This is the first verse of "Strange Fruit," and if you are a jazz fan, or just a music lover of a certain age, you have probably heard it, and if you have heard it you cannot forget it. Written by a high school English teacher and closet Communist named Abel Meeropol, it became Billie Holiday's signature tune. In her plaintive voice, it became a lament, a cry of protest, and an expression of rage against the killing of thousands of black men (as well as women, children and men of other races) in the first half of the 20th century. But as David Margolick points out in his wonderful memoir of the song, Billie Holiday was, as she herself recalled later, afraid to sing it at first. She had added it to her repertoire in 1939, the same year the film "Gone With the Wind" appeared, with its fiercely racist images of blacks and glorification of the Ku Klux Klan. Radio refused to play the song, and people often walked out of her performances when she sang it. Once a woman even attacked her after a performance, ripping Holiday's dress, and screaming and crying that the song had brought up horrible memories of a lynching she had witnessed and hoped to forget.

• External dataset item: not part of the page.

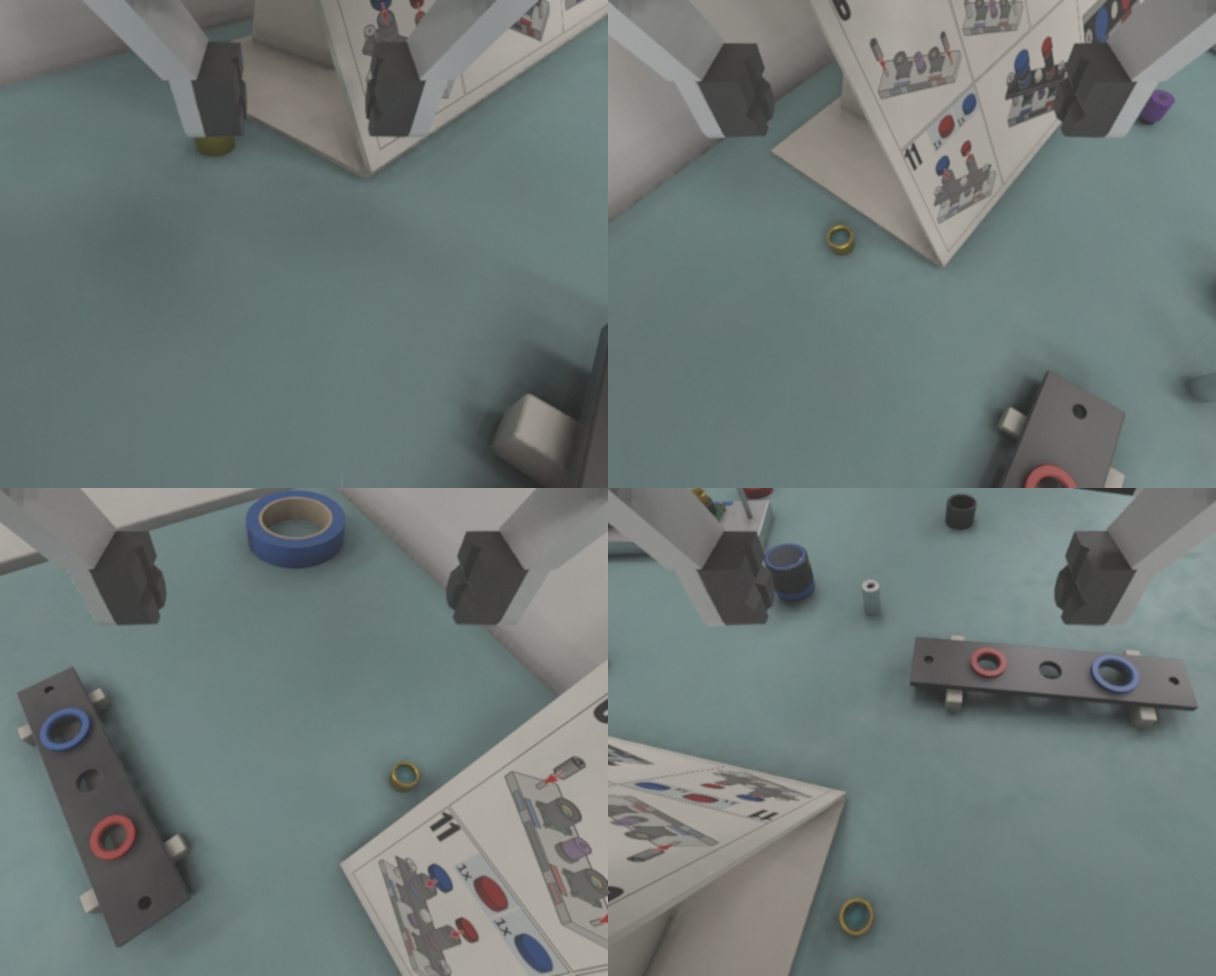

As crazy as it sounds, that unnamed woman stands for the attitude of many Americans in their unwillingness to think about this ugly chapter in American history. Between 1882 and 1968, at least 4,700 people were lynched in the United States. Remarkably, many of these incidents were photographed -- and these photos were reproduced in the thousands, sold door-to-door as keepsakes -- along with other horrible souvenirs of these crimes. But, despite the fact that these images were plentiful at one time, they have become, as one of our interview subjects told us, the new pornography -- hidden from view - to be discussed only by those who are believed to share a certain sensibility.
Atlanta author and antiques dealer James Allen decided to change that. Years ago he stumbled upon a photograph of a lynching hidden in a rolltop desk he had bought from a country estate -- and in doing so, stumbled into his life's work. He has assembled a collection of 150 photos and artifacts of lynchings, some 90 of which can now be viewed in an exhibit making its way across the country (it is now in Detroit) or in an award-winning book called "Without Sanctuary." The collection, part of which can be seen in the first part of tonight's broadcast, challenges some of the common myths about this heinous practice, which arguably continued in some fashion well into the modern era, and in doing so, offers a fuller picture of the complex strains of our national history, especially our history in matters of race.
The second part of our report tells the incredible story of James Cameron, one of the few known survivors of a lynching. He went on to found the Black Holocaust Museum in Milwaukee, Wis., and will celebrate his 91st birthday this week. And in Part 3, anchor Ted Koppel will speak with a historian who will help put all this into some context.
As an aside, this program has been more than four years in the making, as we struggled with how to present these images, and whether, in a post-9/11 world, our audience would be prepared to look at and think about them. We decided, as we hope you will, that the truth is often more powerful than myth, and more interesting, besides.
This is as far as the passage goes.